Младший отпрыск продолжил семейную традицию, но повезло ему больше: одиннадцатилетний «подьяческий сын» Степан Шешковский начал службу в 1738 году в Сибирском приказе, а спустя два года по какой-то надобности был временно откомандирован «при делах» в Тайную канцелярию. Новое место юному копиисту так понравилось, что в 1743 году он самовольно уехал в Петербург, и приказное начальство потребовало вернуть беглого подьячего. Шешковский в Москву возвратился – но уже в качестве чиновника, который «по указу Сената был взят в контору тайных розыскных дел». В ведомстве тайного сыска он и оставался до конца своей жизни. Возможно, здесь сыграло роль знакомство с начальником учреждения – в Петербурге семейство Шешковских проживало «в доме его графского сиятельства Александра Ивановича Шувалова, близ Синего моста».

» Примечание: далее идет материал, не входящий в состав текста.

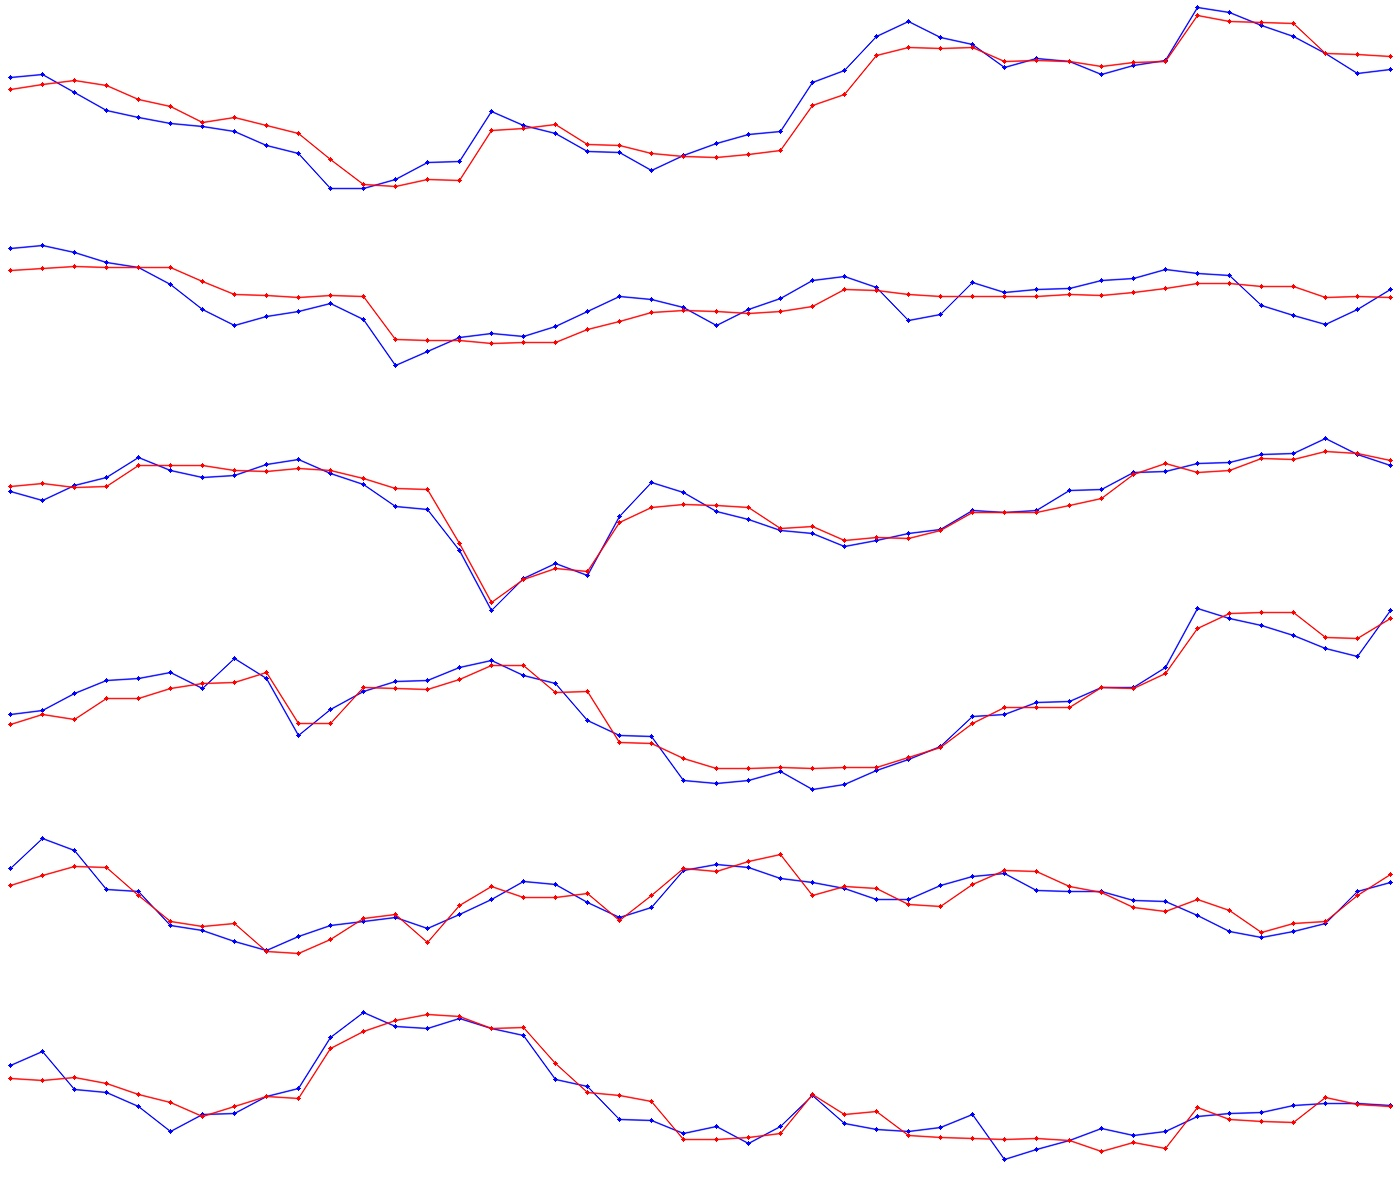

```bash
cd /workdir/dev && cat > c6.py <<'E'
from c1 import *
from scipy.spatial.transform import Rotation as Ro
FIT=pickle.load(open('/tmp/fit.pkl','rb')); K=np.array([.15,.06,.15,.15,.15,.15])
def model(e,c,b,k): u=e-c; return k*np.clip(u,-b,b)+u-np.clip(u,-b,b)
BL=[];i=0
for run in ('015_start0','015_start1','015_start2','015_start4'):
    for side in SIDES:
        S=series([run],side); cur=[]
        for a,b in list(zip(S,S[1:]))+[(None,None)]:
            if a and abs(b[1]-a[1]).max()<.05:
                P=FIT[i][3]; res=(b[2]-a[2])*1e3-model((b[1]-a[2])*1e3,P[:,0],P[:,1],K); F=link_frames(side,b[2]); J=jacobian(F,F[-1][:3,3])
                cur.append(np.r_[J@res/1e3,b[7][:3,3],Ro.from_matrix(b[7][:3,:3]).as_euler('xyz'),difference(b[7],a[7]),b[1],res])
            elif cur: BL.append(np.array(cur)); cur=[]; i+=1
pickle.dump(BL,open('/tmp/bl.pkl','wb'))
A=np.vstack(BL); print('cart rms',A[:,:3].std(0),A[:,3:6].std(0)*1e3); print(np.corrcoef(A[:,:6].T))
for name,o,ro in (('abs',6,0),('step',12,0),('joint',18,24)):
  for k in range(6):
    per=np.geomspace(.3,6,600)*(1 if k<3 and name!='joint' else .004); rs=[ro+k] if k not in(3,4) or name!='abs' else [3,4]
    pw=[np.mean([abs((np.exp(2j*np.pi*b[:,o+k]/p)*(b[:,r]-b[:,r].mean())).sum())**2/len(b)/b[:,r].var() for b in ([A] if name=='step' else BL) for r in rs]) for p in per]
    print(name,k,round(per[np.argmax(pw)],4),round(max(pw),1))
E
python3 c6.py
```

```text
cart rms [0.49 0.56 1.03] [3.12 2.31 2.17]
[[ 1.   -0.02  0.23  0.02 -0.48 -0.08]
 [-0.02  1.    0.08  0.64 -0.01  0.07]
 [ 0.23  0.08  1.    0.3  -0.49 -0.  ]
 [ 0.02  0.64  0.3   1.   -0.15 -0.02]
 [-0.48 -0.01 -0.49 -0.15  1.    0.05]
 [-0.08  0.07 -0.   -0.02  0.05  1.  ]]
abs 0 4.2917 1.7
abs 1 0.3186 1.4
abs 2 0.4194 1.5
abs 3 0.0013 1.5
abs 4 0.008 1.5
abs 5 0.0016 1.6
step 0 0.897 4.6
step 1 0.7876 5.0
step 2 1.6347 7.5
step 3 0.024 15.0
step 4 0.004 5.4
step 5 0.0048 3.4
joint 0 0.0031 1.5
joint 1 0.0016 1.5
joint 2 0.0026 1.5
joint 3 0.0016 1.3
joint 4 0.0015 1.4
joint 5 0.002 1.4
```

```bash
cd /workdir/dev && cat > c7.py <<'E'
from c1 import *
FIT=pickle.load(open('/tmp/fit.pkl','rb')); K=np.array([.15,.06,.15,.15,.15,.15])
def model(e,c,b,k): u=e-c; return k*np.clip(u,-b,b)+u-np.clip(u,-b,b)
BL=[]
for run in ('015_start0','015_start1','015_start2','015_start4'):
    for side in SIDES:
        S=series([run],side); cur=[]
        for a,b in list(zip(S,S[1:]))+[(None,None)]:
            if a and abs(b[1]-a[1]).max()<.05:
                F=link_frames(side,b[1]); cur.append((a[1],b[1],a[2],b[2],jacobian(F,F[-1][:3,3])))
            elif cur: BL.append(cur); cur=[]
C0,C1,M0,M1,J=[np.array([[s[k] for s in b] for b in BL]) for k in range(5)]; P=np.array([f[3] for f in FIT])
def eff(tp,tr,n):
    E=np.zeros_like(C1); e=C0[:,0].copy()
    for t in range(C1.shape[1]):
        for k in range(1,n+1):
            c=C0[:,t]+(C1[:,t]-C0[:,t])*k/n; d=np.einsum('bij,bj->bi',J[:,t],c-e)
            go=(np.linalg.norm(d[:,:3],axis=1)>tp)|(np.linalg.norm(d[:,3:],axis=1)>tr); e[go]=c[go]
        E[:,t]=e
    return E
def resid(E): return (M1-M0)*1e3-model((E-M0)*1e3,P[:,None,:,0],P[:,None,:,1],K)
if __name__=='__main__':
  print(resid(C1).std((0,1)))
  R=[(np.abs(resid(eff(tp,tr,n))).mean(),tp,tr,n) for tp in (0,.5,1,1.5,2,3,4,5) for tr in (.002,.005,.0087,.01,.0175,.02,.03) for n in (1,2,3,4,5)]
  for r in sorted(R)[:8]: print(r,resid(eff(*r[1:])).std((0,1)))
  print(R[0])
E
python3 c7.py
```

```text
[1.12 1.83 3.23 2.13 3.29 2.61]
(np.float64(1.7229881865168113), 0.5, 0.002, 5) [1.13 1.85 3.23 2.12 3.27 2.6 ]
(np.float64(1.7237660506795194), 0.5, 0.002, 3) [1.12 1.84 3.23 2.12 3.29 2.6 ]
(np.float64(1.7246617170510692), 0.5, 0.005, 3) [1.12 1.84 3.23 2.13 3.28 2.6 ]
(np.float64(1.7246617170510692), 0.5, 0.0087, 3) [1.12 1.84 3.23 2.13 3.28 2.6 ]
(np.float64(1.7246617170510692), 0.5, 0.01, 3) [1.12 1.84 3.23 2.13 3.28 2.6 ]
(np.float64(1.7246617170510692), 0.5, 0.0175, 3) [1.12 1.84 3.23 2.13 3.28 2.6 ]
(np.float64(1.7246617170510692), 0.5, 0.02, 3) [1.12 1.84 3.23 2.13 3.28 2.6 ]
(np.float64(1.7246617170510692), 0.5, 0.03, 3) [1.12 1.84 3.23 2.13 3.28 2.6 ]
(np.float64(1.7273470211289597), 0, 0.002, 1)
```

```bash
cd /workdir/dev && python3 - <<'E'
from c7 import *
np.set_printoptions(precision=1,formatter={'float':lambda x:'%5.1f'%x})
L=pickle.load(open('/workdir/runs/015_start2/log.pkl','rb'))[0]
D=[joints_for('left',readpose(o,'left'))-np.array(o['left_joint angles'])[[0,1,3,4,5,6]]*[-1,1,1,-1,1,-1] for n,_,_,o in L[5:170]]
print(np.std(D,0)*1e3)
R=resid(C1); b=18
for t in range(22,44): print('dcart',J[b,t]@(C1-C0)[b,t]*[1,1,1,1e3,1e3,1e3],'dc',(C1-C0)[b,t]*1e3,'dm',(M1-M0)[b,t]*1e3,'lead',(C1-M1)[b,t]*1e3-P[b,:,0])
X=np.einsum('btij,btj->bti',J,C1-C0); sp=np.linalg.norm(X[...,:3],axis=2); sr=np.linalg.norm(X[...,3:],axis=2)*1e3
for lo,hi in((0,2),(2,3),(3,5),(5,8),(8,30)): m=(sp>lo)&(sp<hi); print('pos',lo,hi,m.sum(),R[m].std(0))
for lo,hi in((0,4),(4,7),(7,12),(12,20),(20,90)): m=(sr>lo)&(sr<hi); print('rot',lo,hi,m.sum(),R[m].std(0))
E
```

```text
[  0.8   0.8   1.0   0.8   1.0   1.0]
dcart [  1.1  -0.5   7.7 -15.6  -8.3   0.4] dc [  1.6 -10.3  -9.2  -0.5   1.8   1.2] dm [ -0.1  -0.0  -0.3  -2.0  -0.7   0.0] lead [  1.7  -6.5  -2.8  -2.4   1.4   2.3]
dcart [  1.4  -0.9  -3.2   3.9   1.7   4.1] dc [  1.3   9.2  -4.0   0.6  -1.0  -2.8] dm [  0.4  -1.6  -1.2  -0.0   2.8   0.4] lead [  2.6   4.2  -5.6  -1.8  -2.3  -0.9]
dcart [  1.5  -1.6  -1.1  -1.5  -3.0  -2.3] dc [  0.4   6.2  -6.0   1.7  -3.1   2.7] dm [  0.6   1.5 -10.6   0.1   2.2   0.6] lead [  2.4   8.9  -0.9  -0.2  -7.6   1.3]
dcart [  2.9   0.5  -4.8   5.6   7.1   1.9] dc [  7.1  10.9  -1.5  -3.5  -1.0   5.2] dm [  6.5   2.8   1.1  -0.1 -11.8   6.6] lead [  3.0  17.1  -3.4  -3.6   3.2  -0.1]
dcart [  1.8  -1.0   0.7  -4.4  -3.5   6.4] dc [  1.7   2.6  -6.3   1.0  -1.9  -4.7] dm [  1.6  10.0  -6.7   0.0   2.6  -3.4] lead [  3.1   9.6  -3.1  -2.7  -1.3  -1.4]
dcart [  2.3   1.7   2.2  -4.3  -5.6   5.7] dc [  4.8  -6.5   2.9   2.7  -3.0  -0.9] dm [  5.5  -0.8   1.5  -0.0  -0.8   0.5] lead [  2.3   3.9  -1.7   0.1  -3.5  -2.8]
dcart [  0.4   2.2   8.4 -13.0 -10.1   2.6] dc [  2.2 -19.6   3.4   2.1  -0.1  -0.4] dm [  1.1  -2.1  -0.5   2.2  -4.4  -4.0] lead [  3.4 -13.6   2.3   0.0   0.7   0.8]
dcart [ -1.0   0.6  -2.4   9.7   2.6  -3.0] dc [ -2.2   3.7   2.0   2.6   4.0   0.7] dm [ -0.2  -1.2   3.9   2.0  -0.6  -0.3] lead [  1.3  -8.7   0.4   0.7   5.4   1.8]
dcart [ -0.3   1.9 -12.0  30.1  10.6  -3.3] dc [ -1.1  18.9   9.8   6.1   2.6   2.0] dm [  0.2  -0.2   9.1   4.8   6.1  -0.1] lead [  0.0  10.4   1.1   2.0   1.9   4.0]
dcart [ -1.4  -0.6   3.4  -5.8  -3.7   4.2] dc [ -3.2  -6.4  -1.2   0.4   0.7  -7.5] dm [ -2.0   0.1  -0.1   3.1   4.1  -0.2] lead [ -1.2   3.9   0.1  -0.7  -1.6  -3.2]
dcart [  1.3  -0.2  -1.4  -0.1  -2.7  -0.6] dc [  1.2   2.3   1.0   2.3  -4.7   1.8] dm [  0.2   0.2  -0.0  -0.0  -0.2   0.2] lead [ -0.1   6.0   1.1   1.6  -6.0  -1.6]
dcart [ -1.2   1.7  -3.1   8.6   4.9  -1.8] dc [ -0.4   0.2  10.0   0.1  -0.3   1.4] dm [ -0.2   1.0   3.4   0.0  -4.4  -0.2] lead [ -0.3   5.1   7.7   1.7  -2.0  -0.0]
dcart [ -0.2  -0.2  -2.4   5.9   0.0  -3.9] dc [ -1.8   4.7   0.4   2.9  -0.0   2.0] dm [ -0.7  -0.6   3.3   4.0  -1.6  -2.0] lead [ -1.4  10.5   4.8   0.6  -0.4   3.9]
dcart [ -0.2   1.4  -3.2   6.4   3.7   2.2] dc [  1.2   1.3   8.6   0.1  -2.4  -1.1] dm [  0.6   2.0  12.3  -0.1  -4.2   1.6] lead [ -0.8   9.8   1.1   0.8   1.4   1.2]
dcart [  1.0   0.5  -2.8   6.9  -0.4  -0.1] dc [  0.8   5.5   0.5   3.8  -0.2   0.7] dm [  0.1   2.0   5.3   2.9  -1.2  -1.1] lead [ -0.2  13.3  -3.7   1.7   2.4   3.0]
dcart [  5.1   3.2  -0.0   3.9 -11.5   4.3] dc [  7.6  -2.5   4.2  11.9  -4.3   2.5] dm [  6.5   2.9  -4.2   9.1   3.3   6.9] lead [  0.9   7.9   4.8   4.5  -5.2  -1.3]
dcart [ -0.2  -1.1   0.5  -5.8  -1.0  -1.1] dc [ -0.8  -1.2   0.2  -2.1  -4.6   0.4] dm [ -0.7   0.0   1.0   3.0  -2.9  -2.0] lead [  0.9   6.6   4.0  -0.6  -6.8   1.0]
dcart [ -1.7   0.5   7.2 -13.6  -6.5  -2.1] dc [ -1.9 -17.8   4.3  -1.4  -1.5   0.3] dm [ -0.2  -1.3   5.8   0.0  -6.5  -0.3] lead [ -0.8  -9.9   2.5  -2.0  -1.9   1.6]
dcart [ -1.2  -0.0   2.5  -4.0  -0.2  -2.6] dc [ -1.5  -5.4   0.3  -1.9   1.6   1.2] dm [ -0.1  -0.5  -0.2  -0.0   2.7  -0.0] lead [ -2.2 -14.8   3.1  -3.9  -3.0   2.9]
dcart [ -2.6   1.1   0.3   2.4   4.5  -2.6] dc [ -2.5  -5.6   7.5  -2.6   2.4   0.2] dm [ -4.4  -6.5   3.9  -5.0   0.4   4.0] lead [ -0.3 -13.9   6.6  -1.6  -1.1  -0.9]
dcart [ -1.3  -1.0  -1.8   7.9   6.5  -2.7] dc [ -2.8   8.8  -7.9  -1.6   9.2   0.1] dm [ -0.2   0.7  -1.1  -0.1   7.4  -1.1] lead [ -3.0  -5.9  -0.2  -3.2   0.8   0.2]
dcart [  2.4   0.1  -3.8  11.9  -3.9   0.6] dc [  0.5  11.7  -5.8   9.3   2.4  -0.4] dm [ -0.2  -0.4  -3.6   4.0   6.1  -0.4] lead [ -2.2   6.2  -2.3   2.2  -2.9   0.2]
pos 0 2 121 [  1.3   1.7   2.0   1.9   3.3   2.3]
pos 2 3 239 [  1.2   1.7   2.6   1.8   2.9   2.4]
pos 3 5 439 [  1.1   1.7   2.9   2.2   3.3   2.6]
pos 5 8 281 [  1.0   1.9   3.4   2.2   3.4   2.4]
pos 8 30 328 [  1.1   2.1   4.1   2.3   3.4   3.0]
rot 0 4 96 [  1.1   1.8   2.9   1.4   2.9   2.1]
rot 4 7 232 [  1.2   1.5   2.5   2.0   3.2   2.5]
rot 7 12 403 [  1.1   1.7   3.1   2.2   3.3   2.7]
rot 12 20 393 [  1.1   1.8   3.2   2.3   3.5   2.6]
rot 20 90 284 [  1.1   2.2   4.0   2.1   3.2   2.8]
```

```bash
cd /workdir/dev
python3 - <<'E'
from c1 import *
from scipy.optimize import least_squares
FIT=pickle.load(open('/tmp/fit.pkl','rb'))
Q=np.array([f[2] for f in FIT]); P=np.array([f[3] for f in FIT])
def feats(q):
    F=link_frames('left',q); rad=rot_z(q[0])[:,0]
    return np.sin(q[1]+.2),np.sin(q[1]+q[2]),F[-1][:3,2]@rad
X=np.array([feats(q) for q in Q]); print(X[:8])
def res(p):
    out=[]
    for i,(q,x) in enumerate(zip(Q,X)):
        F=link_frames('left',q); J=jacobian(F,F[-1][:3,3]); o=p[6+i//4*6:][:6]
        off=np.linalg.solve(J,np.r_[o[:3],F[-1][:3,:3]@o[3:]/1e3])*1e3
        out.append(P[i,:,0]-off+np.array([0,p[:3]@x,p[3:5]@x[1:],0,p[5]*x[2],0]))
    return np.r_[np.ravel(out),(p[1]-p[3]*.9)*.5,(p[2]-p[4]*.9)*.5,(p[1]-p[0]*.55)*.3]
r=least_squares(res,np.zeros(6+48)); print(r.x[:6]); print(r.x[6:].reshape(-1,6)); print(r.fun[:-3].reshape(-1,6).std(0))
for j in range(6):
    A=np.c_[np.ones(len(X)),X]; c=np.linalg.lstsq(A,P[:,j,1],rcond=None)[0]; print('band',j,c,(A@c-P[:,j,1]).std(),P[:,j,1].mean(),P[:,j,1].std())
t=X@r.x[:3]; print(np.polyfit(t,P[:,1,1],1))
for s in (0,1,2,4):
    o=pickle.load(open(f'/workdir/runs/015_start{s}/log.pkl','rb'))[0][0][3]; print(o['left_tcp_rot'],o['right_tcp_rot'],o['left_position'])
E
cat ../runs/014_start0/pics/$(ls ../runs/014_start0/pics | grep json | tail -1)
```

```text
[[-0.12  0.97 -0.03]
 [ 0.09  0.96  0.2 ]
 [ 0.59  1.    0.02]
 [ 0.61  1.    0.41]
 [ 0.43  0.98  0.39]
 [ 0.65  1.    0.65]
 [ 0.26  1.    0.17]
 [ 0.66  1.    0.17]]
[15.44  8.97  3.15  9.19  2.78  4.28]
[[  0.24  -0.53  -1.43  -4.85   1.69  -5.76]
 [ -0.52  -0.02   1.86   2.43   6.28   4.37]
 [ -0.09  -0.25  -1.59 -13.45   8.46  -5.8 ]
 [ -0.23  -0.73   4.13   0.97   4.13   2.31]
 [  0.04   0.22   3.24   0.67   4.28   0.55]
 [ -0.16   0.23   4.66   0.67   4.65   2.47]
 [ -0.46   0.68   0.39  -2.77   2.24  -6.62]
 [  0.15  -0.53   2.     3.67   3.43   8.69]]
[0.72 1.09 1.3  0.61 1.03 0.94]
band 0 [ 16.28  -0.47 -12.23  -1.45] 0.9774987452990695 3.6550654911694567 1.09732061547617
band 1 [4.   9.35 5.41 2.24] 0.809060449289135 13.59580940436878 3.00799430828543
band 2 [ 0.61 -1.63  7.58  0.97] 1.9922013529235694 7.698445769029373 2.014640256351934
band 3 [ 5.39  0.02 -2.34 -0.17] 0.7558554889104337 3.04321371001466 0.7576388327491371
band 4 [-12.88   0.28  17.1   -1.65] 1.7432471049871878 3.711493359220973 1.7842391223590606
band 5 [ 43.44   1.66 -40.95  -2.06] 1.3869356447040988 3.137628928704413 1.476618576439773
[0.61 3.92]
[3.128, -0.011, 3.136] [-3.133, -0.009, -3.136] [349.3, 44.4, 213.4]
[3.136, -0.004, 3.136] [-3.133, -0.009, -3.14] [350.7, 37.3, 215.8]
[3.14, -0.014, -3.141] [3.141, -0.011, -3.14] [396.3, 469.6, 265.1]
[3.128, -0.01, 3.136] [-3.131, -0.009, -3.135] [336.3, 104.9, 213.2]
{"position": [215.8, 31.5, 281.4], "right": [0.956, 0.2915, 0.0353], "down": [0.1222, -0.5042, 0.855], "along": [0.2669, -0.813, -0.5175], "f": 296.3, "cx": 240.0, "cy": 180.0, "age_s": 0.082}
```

В 1748 году он еще служил подканцеляристом в Москве, но вскоре способного чиновника перевели в Петербург. Его московский начальник, старый делец петровской выучки Василий Казаринов, аттестовал подчиненного лестно: «писать способен, и не пьянствует, и при делах быть годен». В феврале 1754 года Шувалов доносил Сенату, что «в Канцелярии тайных розыскных дел имеется архивариус Степан Шешковский, беспорочно и состояния доброго и во исправлении важных дел поступает добропорядочно и ревностно, почему и достоин быть он, Шешковский, протоколистом». Через три года об усердной службе Шешковского Шувалов докладывал уже самой императрице, и она «всемилостивейше пожаловать соизволила Тайной канцелярии протоколиста Степана Шешковского за добропорядочные его при важных делах поступки и примерные труды в Тайную канцелярию секретарем». [111]

В 1761 году он стал коллежским асессором, то есть выбился из разночинцев в потомственные дворяне. Секретарь Шешковский благополучно пережил и временную ликвидацию политического сыска при Петре III, и очередной дворцовый переворот, приведший на престол Екатерину II. В 1760-е годы ее положение было непрочным, и служба Шешковского оказалась как никогда востребованной. Он, так или иначе, участвовал в расследовании самых важных дел: протестовавшего против секуляризации церковных земель ростовского архиепископа Арсения Мацеевича (1763 год); поручика Василия Мировича, задумавшего возвести на трон заточенного императора Иоанна Антоновича (1764 год), и недовольных гвардейцев. Его способности не остались незамеченными: Шешковский в 1767 году стал коллежским советником и обер-секретарем – фактически руководил повседневной деятельностью Тайной экспедиции.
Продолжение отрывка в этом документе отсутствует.